Critics of House Bill 4668 say it prohibits a product that doesn’t exist.
After winning nearly unanimous approval from Michigan lawmakers, a bill banning the possession, sale and consumption of cannabis-infused alcoholic drinks arrive on the desk of Gov. Rick Snyder, who signed it into law on Tuesday. Now, the state of Michigan, a state without legal adult-use cannabis, has a law on the books prohibiting marijuana-infused beer, wine, liquor and mixed drinks. The new law carves out a space for researchers to study cannabis-infused alcoholic beverages. But there are no indications any such research is currently underway in Michigan.
Michigan Just Outlawed a Cannabis Product That Doesn’t Exist
Michigan legalized cannabis for medical use ten years ago. And this November, Michigan voters will have the chance to make it the tenth state in the U.S. to legalize adult-use cannabis. Meanwhile, state regulators are scrambling to approve a backlog of cannabis business licenses on a compressed timeline that threatens to close down nearly one hundred dispensaries.

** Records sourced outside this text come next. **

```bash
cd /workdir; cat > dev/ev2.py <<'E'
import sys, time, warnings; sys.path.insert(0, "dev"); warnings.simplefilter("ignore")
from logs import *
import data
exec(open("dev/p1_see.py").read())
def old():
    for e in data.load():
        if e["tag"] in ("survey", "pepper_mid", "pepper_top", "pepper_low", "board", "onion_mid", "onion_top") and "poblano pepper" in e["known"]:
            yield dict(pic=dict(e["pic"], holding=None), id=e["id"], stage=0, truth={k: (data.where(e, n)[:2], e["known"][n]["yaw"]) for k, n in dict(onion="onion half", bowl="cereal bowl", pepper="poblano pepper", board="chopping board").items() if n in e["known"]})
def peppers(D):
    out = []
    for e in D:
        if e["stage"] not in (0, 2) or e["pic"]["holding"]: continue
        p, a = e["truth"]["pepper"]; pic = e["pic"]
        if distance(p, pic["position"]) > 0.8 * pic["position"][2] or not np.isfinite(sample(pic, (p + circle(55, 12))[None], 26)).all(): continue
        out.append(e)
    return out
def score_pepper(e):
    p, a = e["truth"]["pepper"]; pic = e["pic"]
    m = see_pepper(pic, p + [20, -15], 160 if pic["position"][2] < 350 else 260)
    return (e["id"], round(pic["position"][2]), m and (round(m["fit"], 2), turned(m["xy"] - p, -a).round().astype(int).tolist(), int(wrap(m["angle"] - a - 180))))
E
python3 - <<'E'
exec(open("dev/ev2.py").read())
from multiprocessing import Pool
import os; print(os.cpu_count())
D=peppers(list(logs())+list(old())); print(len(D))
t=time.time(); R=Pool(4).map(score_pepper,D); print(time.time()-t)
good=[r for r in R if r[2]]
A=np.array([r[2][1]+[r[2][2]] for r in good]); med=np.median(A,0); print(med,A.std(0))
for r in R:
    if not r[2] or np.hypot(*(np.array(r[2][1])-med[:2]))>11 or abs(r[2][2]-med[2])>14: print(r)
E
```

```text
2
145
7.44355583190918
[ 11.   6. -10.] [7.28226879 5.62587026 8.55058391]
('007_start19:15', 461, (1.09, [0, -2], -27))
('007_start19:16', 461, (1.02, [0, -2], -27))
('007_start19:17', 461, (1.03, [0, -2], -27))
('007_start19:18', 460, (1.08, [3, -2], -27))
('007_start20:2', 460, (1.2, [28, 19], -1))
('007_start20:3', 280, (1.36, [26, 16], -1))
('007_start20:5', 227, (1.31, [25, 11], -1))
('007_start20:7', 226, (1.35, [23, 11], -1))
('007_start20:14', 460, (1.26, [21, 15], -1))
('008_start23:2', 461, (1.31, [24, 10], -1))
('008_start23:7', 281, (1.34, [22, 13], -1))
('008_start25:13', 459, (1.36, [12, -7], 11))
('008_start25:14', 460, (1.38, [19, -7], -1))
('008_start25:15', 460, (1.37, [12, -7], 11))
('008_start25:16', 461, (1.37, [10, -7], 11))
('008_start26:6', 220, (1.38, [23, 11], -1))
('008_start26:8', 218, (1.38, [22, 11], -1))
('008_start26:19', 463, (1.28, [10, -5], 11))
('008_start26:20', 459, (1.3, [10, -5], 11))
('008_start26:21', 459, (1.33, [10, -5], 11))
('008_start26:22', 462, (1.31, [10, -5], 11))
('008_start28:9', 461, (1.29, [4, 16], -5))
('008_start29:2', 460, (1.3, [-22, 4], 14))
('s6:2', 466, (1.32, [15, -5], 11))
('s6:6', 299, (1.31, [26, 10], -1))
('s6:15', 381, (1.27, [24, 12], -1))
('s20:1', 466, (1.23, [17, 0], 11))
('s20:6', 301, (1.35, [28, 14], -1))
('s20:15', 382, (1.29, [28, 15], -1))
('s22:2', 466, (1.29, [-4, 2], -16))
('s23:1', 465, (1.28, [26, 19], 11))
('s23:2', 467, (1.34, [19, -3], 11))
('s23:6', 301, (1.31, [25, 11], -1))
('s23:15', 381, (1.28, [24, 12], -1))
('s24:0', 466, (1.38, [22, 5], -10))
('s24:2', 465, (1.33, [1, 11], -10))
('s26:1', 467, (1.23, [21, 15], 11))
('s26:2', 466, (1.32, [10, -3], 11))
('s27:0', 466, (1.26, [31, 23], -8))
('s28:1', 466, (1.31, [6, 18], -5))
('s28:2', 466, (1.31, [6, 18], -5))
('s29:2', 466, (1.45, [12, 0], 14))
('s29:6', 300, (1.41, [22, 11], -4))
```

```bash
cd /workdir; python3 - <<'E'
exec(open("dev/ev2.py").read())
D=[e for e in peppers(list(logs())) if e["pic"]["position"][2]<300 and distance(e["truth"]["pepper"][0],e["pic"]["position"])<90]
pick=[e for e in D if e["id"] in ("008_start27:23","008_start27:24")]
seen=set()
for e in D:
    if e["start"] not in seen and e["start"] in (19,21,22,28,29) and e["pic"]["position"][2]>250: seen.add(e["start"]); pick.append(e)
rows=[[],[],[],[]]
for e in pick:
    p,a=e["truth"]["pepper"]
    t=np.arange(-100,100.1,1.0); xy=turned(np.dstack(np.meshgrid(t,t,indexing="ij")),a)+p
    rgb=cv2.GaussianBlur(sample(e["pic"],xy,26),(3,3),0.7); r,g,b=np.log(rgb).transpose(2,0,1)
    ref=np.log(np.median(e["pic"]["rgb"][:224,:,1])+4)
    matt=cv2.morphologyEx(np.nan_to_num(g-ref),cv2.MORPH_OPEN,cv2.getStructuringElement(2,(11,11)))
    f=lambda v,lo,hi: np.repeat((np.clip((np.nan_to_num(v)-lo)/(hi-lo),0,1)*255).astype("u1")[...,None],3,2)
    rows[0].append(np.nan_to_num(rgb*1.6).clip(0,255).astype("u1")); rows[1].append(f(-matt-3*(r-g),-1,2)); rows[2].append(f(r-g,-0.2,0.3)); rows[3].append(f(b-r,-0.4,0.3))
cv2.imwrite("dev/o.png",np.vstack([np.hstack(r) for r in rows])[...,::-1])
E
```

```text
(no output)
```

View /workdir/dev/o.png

But considering these two pressing realities, a recent expansion of Michigan’s medical use program and an impending vote on adult-use legalization, many are wondering why the state would legislate against a reality that doesn’t exist yet.
House Bill 4668 amends two sections of the state’s liquor laws. The first change is a fairly technical one about the state liquor commission’s use of public funds. The second change addresses weed-infused alcohol. The bill states, “a person shall not use or offer for use, possess, sell, or offer for sale marihuana-infused [sic] beer, wine, mixed wine drink, mixed spirit drink, or spirits.” Anyone who breaks the law is guilty of a misdemeanor. Research hospitals, state institutions, private colleges and universities, and pharmaceutical and biotech companies conducting research into cannabis-infused drinks are exempt from the new rule.
Asked why lawmakers felt the need for such a bill, Sen. Rick Jones (R-Grand Ledge) pointed to Colorado. “This is happening in Colorado and […] we’re going to end up with it here.” Jones went on to call cannabis-infused alcoholic beverages a “recipe for disaster.” But Jones is only half right about Colorado. Colorado does have THC-infused wine and beer. But these products are non-alcoholic. Similarly, alcoholic beverages are available with CBD-infusions, but not THC. The reason for this is simple: retail cannabis shops aren’t licensed to sell booze. Vice versa, liquor stores don’t have the license they need to sell weed. Interestingly enough, infused drinks and foods are slated to be the biggest sub-industries in the cannabis space.
In sum, cannabis-infused alcoholic drinks aren’t legal anywhere. Even in states with legal weed, allowing unlicensed retailers to sell alcohol or cannabis is a surefire way to invite federal enforcement actions. Sure, there’s nothing stopping anyone from creating their own home-brewed cannabis cocktails. So far, however, regulated retail products containing both THC and ethanol simply don’t exist. Or in the words of Michigan NORML chapter board member Rick Thompson, the law affects “zero people in Michigan”. And that would be true whether or not voters legalize adult-use this November.
Of course, cannabis-infused alcoholic drinks could exist in the future. Both Canada and California are supporting research efforts into cannabis-infused drinks. And flagship beverage companies like Constellation Brands are beginning to partner with cannabis producers to develop such products.